One is that the tyres are less 'peaky' in performance, which means that it is hard for drivers to feel the point at which the tyres are producing their maximum grip.
So although there is in theory a wider operating window, the nature of the slow increase in grip – which is more a shallow curve than a sharp point – makes it hard to judge where the exact sweet spot is.
And to further compound the problem, the need to hit the jackpot with tyre grip is more important than ever before in F1 because the margins between cars are so small.
With a few tenths making the world of difference in the fight between Ferrari and Mercedes, falling out of the window is the difference between pole position and the second row.
Pirelli's F1 racing manager Mario Isola said in Monaco: "It is a bit of a characteristic of all the circuits with a low severity, because it is more difficult to warm the front tyres, and to have a front and rear that are balanced and able to generate the peak of grip. That was the case in Sochi – it was here."

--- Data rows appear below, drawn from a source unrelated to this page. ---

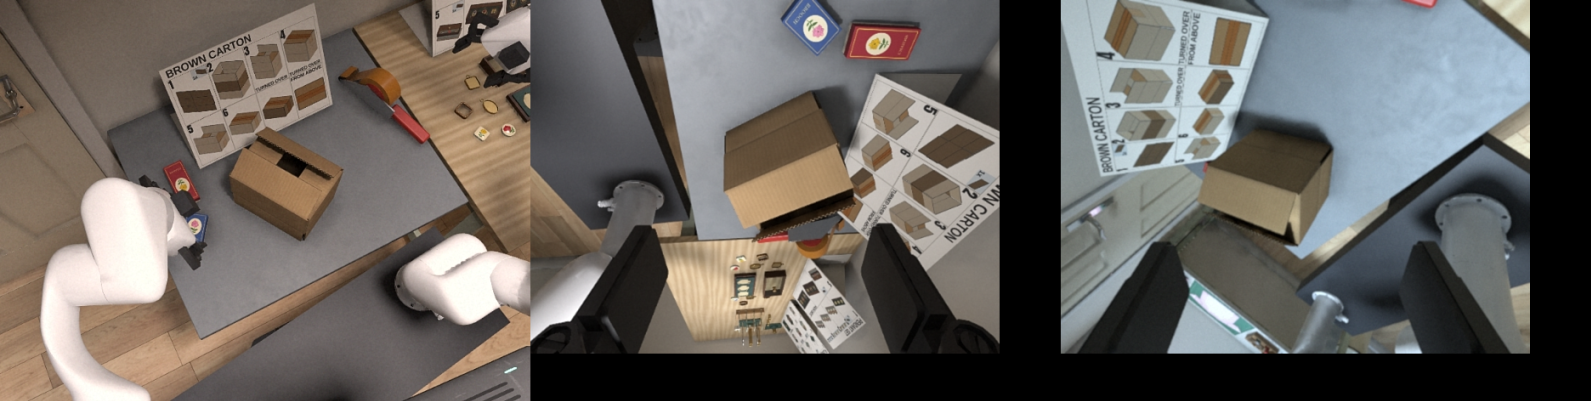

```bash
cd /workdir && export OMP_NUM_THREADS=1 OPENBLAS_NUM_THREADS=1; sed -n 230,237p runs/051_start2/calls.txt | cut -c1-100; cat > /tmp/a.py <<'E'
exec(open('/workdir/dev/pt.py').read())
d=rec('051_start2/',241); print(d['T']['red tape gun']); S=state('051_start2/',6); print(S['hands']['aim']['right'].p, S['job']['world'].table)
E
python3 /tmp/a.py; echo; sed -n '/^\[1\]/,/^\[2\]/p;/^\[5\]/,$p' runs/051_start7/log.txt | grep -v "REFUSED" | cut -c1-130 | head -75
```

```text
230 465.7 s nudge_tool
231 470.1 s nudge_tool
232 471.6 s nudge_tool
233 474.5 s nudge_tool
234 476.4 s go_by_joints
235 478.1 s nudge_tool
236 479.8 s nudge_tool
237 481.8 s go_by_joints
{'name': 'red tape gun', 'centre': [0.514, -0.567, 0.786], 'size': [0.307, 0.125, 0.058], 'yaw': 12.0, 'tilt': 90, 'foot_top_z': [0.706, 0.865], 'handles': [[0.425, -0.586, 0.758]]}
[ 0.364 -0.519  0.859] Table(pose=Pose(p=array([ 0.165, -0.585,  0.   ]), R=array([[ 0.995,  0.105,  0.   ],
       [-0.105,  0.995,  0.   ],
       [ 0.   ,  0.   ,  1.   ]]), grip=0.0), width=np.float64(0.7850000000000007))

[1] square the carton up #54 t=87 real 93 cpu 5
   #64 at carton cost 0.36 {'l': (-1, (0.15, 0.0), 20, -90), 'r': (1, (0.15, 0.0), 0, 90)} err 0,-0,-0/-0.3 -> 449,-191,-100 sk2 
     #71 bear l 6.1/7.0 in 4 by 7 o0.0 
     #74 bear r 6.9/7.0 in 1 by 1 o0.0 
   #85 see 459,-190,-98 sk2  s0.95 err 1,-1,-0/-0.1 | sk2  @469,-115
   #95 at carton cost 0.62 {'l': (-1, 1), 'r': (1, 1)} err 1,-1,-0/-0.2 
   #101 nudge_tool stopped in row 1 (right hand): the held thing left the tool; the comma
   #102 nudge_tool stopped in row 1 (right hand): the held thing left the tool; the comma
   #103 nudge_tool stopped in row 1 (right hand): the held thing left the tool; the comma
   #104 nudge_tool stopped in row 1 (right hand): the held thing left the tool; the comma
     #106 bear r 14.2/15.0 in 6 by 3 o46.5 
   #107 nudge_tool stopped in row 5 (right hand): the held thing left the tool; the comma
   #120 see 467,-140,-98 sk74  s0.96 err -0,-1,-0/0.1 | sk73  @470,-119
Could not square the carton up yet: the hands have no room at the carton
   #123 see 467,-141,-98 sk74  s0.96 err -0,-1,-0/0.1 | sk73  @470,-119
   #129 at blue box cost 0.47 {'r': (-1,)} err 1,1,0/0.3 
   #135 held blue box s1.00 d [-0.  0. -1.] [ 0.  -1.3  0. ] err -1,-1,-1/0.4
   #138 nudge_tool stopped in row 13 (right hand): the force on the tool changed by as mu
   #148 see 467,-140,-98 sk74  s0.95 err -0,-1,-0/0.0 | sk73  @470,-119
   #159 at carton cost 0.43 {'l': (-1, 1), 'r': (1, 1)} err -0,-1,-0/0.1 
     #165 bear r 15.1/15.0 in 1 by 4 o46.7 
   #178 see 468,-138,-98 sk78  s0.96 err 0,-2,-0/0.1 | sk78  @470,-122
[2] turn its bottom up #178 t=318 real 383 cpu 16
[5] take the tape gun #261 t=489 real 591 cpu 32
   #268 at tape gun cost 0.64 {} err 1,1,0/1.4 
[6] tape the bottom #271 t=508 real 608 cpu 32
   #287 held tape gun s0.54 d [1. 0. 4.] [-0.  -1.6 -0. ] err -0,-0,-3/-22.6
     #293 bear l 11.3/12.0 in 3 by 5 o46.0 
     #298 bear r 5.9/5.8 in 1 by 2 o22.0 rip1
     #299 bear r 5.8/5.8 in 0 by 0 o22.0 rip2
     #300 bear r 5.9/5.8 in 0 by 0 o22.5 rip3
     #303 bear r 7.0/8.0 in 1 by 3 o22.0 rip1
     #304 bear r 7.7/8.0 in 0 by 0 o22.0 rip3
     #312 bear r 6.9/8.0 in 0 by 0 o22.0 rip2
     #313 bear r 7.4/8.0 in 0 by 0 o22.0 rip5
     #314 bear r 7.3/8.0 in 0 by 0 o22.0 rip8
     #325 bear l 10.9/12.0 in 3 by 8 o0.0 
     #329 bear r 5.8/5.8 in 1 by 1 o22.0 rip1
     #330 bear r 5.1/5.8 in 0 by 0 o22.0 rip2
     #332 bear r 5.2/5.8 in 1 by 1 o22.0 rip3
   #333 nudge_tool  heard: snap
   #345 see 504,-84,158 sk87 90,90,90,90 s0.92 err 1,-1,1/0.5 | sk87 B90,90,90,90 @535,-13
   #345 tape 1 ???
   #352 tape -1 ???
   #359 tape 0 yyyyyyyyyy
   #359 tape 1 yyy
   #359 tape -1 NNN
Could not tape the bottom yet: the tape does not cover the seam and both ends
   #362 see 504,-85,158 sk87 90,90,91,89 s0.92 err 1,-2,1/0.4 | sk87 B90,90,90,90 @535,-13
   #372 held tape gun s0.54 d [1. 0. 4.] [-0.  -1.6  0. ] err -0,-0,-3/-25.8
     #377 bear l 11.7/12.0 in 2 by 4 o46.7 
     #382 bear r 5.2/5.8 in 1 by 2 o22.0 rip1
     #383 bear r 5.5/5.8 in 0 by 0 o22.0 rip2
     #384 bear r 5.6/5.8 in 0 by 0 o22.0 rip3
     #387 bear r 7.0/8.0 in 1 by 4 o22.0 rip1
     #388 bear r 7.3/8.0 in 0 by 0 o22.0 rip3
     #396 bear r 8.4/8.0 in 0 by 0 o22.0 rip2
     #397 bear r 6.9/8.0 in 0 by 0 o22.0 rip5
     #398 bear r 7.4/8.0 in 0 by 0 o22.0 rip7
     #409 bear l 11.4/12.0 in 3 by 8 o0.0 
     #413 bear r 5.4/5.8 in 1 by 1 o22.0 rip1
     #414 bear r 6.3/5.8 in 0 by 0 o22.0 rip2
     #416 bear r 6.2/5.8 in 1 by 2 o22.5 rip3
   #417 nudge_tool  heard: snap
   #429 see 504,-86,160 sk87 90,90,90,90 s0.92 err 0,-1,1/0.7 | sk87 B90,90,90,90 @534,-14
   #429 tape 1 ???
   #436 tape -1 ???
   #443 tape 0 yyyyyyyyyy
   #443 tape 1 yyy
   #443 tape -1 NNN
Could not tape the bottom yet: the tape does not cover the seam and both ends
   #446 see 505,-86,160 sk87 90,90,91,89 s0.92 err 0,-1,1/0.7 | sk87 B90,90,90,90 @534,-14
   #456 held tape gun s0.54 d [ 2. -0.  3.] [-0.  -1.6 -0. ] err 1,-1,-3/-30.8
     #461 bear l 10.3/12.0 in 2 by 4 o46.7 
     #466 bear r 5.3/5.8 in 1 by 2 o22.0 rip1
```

It is on these low energy track that Ferrari's SF70H has proved to be more manageable and better able to perform in all conditions.
Speaking about Ferrari, Isola said: "I am not a vehicle dynamic expert but I think they have designed a car that is very good with the setup. They are able to find always a way to have a very balanced front and rear, and obviously this means performance.
"In the beginning of the year they were very good in race pace, but probably missing a little bit of top speed or qualifying performance. Now they also fix this, and the car is very well balanced."
The current situation Mercedes faces is different to what it experienced in Singapore 2015, when the team struggled all weekend to get its tyres to work at all.
However, there are similarities between Monaco and its struggles this year in Sochi – where on the ultrasoft, on a low grip, slow-speed track, it could not find the sweet spot again.
So Mercedes knows what needs to be done, it is just a matter of working out how best to achieve it. But time is short, as Monaco's headaches are the same as will be experienced in forthcoming races.
Isola added: "Sochi and Monte Carlo are circuits where you need a lot of traction and you have to protect the rear, but you cannot sacrifice the front too much.
"It is the secret of having a car that is very well balanced. Sliding from the rear can cause overheating, and it is a different overheating because of this smooth asphalt. And on the other side, you have to put some energy in the front tyres because otherwise you don't get the maximise grip.
"We will also have this effect in some other circuits like Montreal. It is something you are not going to experience in Silverstone in Spa probably because they have a different characteristics. Also the asphalt roughness is higher so you are able to generate more grip and putting more energy in the tyre."
Difficult to solve
The challenge of Montreal and Baku will be further increased though by the fact that they are tracks where teams runs with a lot less downforce, which could make things even harder for teams to get energy into their tyres.
As Force India's technical director Andrew Green said: "We've got to see where they [the tyres] go when you start taking the downforce off the car, which is something we've not really experimented with yet. It's going to be new for us - new for everybody, though.
"Traditionally Montreal is quite tricky. I think Baku will be a tough one. It's very smooth asphalt, very low energy input, a really long straight. It's going to be a big challenge for everybody."
Hamilton is well aware that Mercedes is under pressure to find the answers, if he is not going to have worse weekends than Monaco.
"It's definitely going to be a difficult one [to find a solution] and I really hope we get on top of it, because as soon as we get on top of those ultrasofts, then that puts us in a much better position to attack the other car," he said. "That's what we really need.
"Montreal has been a great hunting ground for me in the past and I plan for it to continue, so we are going to work very very hard over the next two weeks to make sure the car is in the right place to make sure we are ahead of those Ferraris."